けれど一方で、その正義を誰が執行するのかは曖昧だ。むしろ私達は誰も、正義を振りかざそうとは思わない。それが必要なものと思っているものの、いざそれを扱おうとする時に、二の足を踏む。
なぜなら、正義とは面倒だからだ。そしてそれは悪目立ちして、いらぬ争いを起こすからである。この世の中はいつも、常に正しい状態で成り立っているわけではない。そしてそれでバランスを取ろうと必死である。そこに、理想的な正しさという意味での正義が振りかざされたら、そのバランスは壊れてしまう。だから誰も、率先して正義を持ち出そうとしない。

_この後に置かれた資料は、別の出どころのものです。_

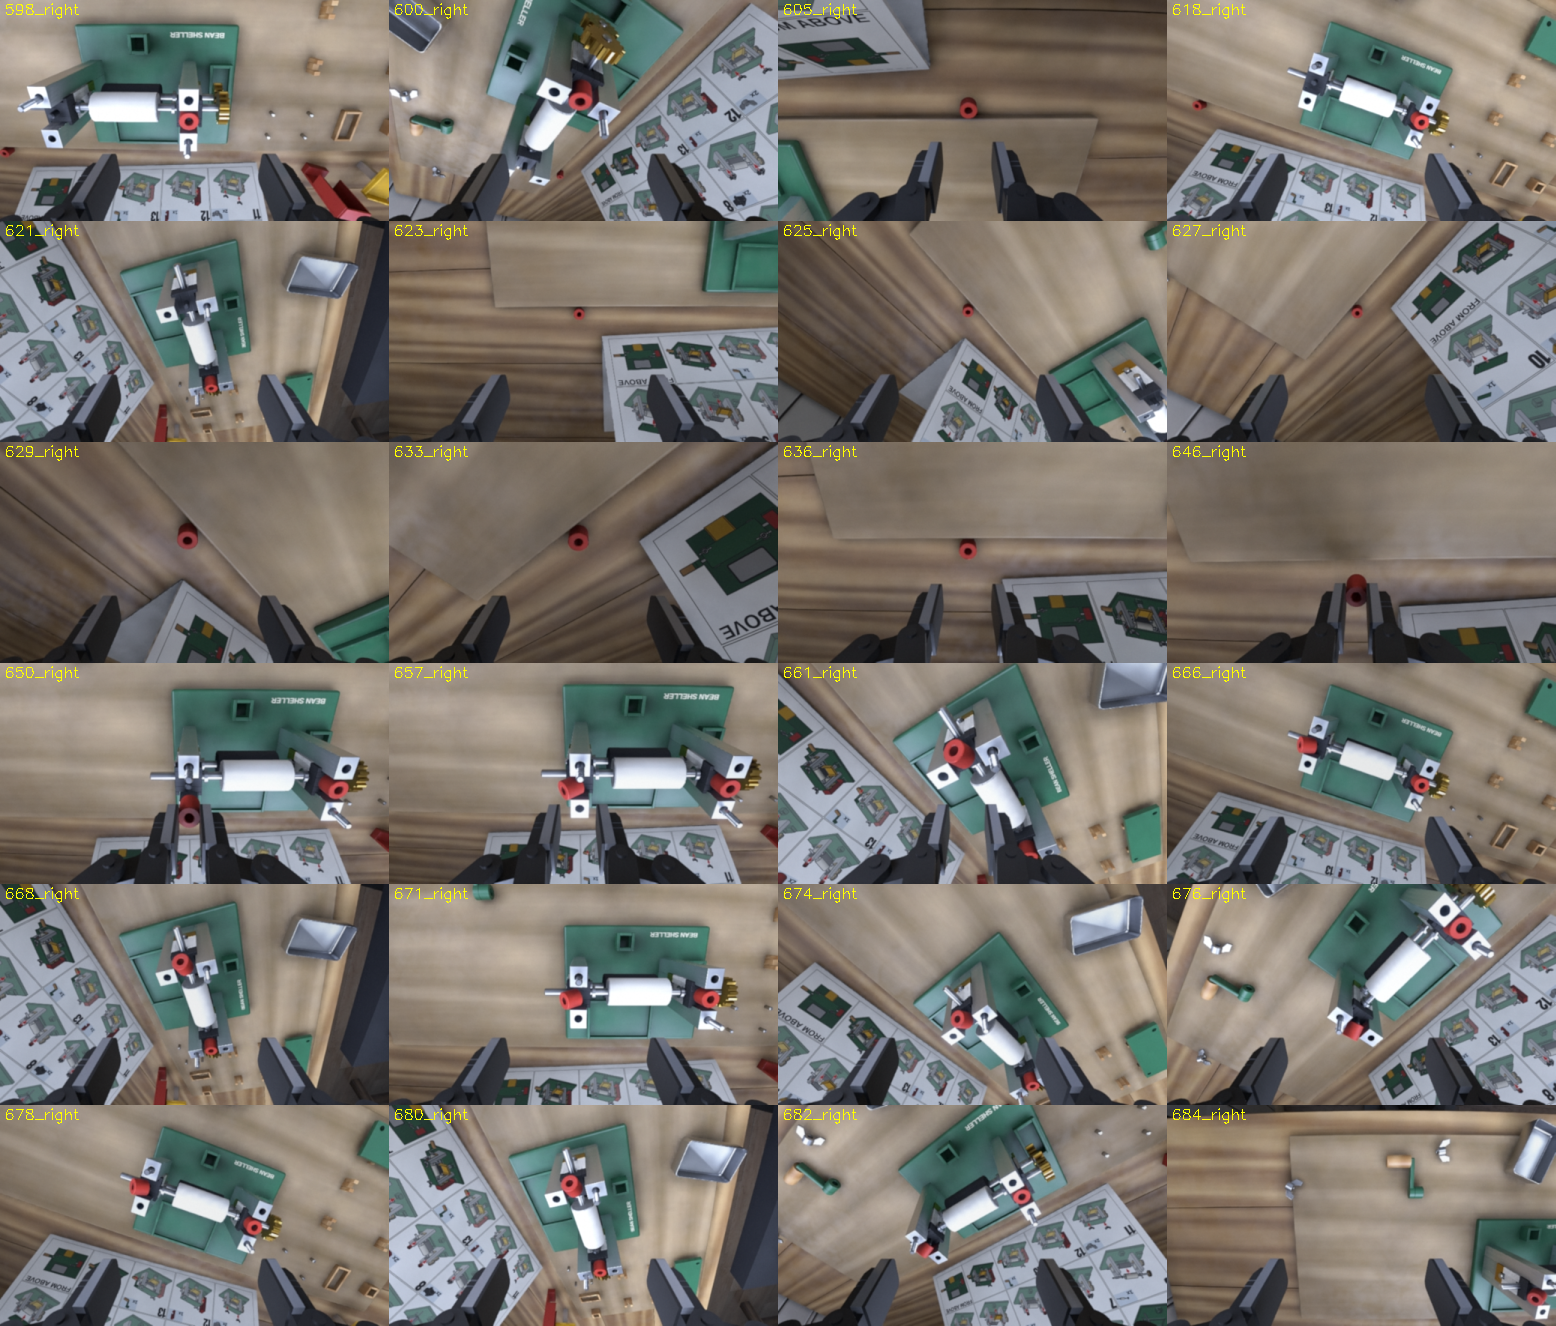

しかし、時として正義が執行される時はある。あるいは正義に見える行為が、世の中に突如として現れることがある。でもそれらは、正義ではない。単に、間違いが自然と正される自然的な仕組みだ。
私達人間が、自主的に発揮しようとする正義は、とても険しく難しい。だからそれを、私達は放り投げるのだ。そんなもの理想にすぎないと。どうせできないからと。陳腐だと。
けれどその冷笑そのものが陳腐であることに、気が付かなければならない。